When a bunch of billionaires and giant corporations…

CEOs tell senators: Time to regulate AI


…ask the government to regulate what they're doing, it means one of two things:

1) Stop us before we blow up the world (again)

or

2) We've got this; make it hard for anybody else to get some too.

In the case of AI, my money's on 2).

I'm not the only one who thinks that, I guess. In a recent Axios survey of 213 computer science experts from 65 universities, only 16 would trust Congress to regulate AI and only three would trust the private sector. Guess who wants to do it.


A long line of technical innovations, from automobiles to airplanes, from telegraphy to telephony, radio to TV, and the internet itself started out as the province of dreamers and hobbyists and wound up commercialized, corporatized, and homogenized. And relatively safe. One imagines AI will wind up that way too.

So if you have a nice landing pad on your roof

Hundreds of flying taxis to be made in Ohio, home of the Wright brothers and astronaut legends

Developers say the planes are nearing the day when they will provide a wide-scale alternative to shuttle individual people or small groups from rooftops and parking garages to their destinations, while avoiding the congested thoroughfares below.

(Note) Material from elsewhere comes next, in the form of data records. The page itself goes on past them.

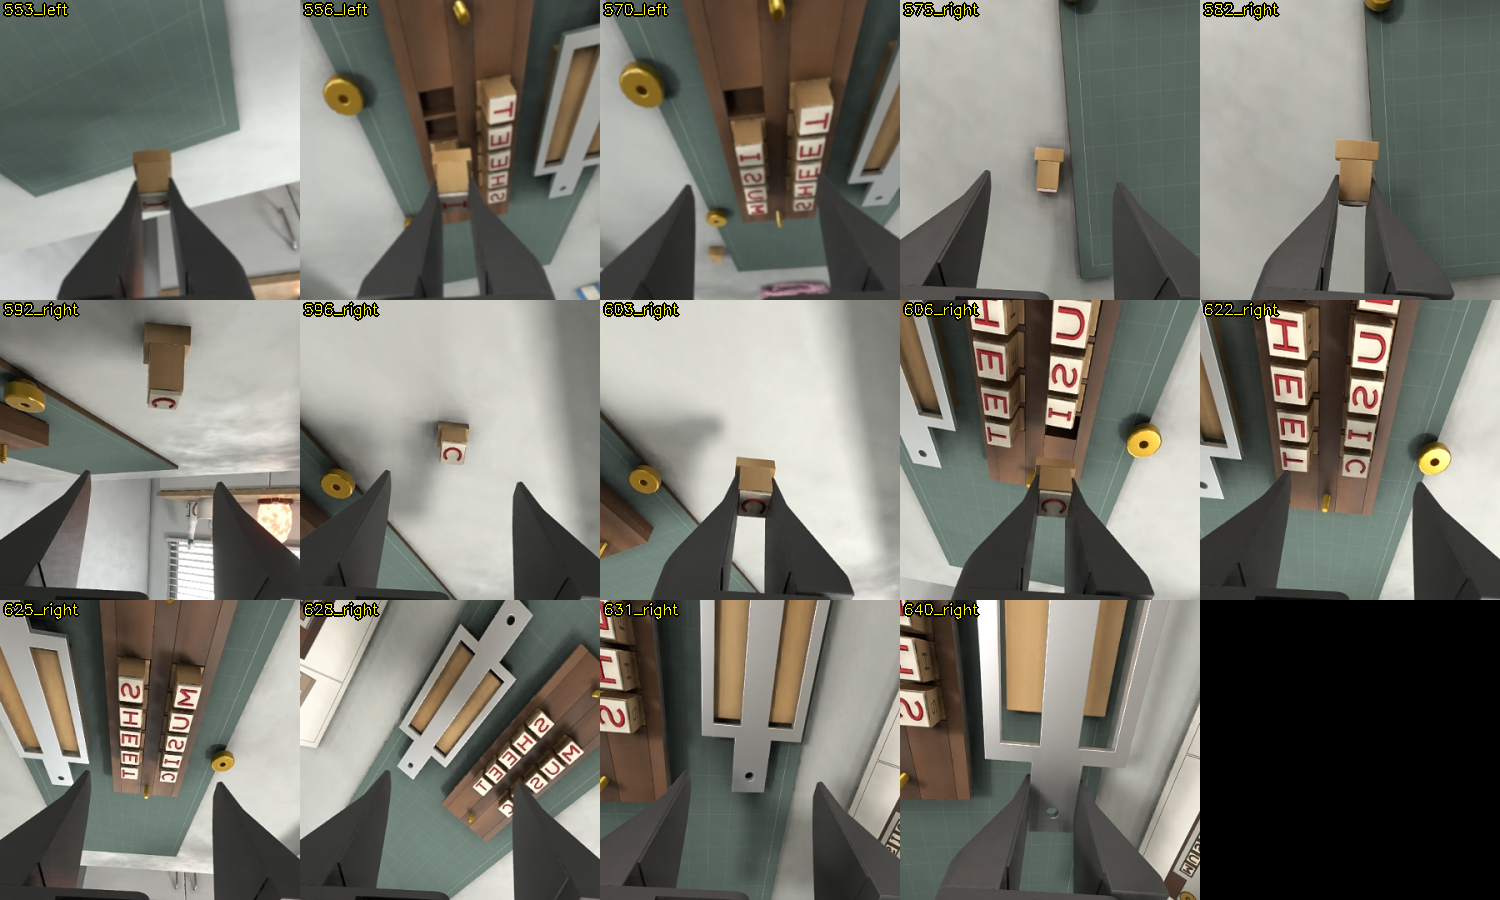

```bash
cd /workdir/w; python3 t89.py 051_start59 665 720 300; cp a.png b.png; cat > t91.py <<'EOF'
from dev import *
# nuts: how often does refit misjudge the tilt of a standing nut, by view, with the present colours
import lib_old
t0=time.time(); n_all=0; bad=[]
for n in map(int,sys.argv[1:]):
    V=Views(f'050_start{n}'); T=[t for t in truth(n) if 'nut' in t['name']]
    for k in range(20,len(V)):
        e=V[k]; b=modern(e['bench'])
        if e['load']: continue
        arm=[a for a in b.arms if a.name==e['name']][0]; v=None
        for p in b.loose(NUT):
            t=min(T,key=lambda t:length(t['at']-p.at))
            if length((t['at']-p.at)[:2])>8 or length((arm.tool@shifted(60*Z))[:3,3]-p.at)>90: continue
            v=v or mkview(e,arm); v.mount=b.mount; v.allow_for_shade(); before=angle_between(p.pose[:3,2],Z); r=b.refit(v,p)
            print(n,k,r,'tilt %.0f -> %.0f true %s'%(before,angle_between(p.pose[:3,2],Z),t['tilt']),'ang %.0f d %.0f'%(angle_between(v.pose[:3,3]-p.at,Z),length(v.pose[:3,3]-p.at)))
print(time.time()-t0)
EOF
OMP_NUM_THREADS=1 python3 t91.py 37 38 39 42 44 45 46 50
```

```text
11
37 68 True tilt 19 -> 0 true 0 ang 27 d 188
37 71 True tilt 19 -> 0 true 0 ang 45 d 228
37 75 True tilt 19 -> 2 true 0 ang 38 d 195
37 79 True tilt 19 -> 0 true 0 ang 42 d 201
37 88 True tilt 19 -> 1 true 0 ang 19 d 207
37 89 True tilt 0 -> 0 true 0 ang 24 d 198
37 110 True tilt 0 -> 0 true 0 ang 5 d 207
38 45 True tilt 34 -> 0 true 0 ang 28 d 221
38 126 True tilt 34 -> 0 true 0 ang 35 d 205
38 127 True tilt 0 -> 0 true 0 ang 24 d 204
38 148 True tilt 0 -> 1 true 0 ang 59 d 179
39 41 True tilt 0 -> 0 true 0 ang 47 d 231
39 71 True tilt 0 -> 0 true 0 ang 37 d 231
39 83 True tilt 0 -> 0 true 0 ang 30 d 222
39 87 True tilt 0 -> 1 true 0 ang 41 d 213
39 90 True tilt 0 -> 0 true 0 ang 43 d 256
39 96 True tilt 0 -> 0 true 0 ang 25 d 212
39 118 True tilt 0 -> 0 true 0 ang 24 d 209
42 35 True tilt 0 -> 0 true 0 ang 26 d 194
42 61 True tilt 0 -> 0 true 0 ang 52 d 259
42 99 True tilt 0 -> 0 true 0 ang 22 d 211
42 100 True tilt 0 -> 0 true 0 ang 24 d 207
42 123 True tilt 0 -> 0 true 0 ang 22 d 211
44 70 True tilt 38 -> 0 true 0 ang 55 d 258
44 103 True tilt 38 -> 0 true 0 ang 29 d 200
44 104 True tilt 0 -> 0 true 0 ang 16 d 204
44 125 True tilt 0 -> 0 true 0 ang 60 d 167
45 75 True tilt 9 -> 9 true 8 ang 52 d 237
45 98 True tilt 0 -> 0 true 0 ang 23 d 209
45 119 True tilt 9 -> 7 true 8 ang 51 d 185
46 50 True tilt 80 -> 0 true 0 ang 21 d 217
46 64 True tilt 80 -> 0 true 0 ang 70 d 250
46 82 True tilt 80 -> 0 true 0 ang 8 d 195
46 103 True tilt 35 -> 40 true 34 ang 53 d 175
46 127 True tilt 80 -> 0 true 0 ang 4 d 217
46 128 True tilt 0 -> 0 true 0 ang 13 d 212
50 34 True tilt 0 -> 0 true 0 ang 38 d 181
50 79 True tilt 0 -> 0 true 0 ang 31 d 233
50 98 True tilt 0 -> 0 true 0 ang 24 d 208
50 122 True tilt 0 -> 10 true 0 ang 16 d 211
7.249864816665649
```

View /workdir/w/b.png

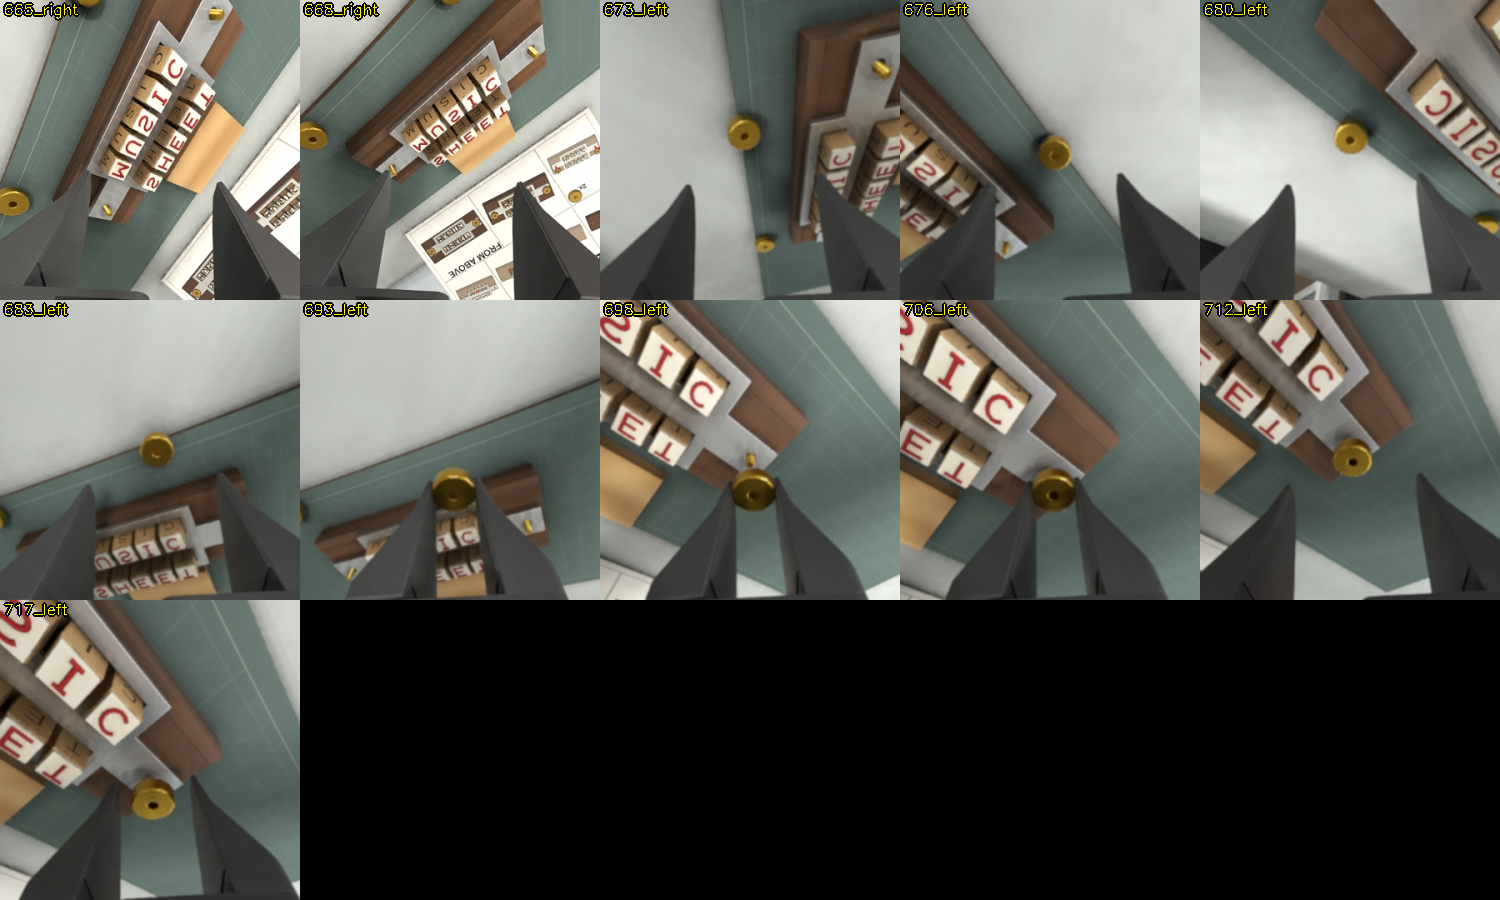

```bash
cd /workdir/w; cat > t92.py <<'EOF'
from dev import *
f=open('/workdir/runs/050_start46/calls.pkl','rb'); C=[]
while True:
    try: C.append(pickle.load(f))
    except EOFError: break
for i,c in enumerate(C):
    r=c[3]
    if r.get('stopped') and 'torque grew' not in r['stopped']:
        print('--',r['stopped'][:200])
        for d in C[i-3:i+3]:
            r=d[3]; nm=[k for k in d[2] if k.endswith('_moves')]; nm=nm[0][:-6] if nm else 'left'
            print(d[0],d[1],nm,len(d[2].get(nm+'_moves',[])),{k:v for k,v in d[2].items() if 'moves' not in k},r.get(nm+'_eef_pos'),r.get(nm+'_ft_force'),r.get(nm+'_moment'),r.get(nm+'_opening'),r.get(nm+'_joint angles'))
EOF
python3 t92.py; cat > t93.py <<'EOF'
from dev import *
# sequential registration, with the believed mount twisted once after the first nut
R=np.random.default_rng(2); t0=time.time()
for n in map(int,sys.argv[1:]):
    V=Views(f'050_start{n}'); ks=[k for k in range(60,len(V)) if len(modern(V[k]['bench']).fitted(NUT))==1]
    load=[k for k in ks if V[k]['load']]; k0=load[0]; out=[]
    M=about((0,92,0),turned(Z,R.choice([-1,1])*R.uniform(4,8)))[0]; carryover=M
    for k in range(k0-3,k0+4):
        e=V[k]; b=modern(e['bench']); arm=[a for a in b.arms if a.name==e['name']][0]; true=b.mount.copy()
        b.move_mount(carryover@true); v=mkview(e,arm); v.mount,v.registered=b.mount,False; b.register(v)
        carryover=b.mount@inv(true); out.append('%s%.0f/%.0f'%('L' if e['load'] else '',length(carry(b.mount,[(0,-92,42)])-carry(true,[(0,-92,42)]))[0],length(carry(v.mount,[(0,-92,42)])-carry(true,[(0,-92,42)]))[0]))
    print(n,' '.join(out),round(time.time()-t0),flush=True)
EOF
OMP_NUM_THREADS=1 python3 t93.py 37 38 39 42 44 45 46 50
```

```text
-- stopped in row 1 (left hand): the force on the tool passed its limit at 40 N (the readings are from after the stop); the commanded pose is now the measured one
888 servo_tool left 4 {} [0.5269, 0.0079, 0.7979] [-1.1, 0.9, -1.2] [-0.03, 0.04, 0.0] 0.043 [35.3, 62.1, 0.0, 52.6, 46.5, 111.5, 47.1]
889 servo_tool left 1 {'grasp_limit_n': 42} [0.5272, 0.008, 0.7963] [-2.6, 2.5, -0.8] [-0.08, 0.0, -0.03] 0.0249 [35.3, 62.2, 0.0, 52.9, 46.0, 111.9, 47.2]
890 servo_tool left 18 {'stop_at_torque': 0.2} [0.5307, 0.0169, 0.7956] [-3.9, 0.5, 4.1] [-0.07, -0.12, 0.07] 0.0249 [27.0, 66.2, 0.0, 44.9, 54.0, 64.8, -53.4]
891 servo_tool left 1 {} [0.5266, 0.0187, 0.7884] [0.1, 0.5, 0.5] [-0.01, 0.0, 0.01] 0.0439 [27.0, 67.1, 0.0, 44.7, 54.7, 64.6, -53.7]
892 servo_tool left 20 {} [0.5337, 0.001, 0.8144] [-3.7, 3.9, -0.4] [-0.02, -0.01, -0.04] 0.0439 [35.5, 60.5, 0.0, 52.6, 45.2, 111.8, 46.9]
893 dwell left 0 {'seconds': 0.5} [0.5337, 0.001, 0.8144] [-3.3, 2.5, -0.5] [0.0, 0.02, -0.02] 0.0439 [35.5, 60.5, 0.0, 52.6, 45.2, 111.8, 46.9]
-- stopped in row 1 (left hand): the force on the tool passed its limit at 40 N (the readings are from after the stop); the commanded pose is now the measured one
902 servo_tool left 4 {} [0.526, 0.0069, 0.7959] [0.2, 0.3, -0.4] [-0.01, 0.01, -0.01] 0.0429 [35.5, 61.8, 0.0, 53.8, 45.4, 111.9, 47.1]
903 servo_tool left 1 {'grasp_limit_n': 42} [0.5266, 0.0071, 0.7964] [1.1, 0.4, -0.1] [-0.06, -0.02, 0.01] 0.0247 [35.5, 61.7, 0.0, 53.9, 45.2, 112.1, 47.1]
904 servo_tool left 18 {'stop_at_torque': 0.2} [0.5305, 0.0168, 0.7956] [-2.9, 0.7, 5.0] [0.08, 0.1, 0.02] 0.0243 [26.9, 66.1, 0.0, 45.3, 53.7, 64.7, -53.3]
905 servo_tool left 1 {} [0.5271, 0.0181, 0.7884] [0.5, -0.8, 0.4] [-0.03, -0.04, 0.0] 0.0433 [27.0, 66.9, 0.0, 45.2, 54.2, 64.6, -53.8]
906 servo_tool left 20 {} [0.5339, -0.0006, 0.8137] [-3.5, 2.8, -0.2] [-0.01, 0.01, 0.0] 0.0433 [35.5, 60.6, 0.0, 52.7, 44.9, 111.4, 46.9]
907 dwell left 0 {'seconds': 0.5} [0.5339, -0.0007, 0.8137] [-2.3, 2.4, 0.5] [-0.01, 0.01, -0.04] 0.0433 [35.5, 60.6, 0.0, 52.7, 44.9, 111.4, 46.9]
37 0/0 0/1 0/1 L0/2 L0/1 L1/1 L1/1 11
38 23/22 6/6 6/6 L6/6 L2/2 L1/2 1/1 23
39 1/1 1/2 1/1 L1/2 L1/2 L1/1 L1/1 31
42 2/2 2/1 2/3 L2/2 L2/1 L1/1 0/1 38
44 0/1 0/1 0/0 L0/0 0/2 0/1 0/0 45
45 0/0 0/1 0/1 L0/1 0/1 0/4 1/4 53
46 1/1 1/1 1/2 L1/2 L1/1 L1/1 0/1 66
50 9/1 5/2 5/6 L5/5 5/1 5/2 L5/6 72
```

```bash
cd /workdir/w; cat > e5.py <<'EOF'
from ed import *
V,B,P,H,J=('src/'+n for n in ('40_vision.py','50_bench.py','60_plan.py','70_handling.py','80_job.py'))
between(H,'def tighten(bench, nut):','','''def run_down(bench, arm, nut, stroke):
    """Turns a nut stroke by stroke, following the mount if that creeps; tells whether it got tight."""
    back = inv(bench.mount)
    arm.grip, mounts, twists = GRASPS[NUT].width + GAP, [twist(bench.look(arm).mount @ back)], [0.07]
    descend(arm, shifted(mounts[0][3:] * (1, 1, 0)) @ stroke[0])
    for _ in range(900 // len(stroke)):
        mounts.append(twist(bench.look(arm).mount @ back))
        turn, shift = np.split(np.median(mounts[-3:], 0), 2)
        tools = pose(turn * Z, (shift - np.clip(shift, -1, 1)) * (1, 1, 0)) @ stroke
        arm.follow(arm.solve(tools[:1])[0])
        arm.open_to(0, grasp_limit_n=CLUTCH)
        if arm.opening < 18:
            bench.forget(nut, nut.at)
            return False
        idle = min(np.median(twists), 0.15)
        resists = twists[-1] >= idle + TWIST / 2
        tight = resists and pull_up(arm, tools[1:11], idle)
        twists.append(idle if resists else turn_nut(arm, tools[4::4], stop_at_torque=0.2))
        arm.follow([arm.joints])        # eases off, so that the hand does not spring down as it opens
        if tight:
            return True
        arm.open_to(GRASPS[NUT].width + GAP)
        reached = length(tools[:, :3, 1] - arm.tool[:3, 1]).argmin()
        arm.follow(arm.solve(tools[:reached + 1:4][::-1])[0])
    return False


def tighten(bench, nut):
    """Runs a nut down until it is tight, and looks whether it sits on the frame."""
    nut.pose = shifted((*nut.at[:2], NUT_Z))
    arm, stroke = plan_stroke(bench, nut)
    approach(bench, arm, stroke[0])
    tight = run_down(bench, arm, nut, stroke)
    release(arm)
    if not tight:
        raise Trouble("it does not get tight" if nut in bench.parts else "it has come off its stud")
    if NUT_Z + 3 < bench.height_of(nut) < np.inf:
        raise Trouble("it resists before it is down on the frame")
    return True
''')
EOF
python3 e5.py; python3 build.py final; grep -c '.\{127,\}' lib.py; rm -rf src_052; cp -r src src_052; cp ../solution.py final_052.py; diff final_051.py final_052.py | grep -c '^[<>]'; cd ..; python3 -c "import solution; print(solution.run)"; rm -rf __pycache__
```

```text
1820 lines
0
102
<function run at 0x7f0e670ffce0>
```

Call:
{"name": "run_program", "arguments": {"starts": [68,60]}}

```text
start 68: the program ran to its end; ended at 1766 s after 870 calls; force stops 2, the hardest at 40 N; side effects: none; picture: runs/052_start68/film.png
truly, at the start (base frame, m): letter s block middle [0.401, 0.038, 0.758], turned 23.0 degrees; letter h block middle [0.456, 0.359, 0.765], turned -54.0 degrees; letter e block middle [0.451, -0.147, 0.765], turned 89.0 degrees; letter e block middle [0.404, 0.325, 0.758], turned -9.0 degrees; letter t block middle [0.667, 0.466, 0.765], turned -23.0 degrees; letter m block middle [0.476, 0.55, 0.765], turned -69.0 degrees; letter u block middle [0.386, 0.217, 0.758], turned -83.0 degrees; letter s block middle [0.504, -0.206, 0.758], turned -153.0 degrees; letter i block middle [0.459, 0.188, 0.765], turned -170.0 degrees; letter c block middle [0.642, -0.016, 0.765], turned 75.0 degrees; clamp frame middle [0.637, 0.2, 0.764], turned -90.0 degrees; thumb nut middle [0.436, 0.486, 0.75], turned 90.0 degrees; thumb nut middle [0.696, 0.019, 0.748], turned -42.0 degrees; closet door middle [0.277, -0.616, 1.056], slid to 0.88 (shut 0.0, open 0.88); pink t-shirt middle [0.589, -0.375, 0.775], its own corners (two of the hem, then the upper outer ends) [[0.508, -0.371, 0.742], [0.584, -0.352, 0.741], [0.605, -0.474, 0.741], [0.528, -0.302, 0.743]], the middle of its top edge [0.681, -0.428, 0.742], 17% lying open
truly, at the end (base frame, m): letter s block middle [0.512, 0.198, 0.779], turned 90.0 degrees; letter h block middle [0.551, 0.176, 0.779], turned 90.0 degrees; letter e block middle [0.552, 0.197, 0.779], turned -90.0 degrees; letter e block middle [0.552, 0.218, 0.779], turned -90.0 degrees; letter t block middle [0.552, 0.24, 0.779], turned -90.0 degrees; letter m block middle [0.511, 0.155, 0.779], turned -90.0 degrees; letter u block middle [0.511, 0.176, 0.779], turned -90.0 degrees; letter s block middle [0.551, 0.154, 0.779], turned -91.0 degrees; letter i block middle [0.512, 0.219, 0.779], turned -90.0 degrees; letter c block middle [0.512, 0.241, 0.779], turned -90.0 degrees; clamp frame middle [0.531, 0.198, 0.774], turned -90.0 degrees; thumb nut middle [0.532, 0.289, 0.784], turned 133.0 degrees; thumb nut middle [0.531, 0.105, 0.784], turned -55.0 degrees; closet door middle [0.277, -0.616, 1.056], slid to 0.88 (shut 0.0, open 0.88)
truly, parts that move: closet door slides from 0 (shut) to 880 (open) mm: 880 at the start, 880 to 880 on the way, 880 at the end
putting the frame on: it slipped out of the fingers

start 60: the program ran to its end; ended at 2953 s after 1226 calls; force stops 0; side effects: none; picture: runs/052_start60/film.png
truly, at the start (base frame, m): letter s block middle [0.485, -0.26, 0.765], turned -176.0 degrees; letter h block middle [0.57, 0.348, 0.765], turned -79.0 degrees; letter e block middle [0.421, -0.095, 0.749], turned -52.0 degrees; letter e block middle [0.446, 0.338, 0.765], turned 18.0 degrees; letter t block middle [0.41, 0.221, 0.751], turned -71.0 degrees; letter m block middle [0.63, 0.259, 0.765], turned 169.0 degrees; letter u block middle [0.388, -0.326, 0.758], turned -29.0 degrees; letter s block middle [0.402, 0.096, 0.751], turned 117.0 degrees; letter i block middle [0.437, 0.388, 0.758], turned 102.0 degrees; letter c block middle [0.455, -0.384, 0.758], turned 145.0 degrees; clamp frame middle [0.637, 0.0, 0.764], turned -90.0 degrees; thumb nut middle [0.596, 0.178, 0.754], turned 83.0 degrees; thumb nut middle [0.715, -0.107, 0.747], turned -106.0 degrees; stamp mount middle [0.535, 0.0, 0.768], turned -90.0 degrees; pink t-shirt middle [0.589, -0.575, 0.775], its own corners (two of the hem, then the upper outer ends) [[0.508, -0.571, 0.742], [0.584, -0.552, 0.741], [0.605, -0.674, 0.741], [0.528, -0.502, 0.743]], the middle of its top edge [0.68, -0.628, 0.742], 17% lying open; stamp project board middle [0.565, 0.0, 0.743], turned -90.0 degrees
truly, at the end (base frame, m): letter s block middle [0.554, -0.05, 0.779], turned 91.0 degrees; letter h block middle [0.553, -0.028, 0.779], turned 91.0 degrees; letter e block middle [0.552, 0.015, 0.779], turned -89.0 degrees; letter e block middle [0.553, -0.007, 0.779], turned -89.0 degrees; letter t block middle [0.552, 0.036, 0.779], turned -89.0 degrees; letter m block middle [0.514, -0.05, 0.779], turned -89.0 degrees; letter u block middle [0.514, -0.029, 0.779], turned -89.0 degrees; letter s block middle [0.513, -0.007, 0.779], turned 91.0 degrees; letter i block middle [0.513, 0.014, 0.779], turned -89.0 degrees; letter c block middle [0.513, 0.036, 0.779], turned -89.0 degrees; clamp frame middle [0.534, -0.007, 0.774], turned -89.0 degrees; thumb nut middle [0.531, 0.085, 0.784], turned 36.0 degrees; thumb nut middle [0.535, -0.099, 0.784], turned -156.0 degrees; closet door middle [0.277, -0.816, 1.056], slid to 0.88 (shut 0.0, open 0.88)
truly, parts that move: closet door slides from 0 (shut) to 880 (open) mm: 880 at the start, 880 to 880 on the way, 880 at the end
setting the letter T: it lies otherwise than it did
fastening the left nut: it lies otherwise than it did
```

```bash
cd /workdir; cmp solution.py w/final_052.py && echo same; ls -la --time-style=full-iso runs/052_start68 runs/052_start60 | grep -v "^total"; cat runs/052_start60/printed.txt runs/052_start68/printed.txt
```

Excitement about flying cars goes back at least to the 1940's so finally, only two more years. But a cloud of flying Ubers over Manhattan somehow does not seem like an unalloyed good thing.


9.18.2023

New to our Work Avoidance Hall of Fame

Welcome to the Air Sickness Bag Virtual Museum!

Digging around through some old stuff

 


The club, now international, maintains a newfangled [Est. 1997] web site here.

Stealthy is as stealthy does

A stealth F-35 fighter jet went down in S.C. It’s proving hard to find.

“The aircraft is stealth, so it has different coatings and different designs that make it more difficult than a normal aircraft to detect,” Huggins said. He added in a text message late Sunday that teams were still searching for the plane.

F-35's, according to a 2020 estimate, cost $77.9 million in 2022. Each. 

How much one might be worth on the scrap metal market is unclear.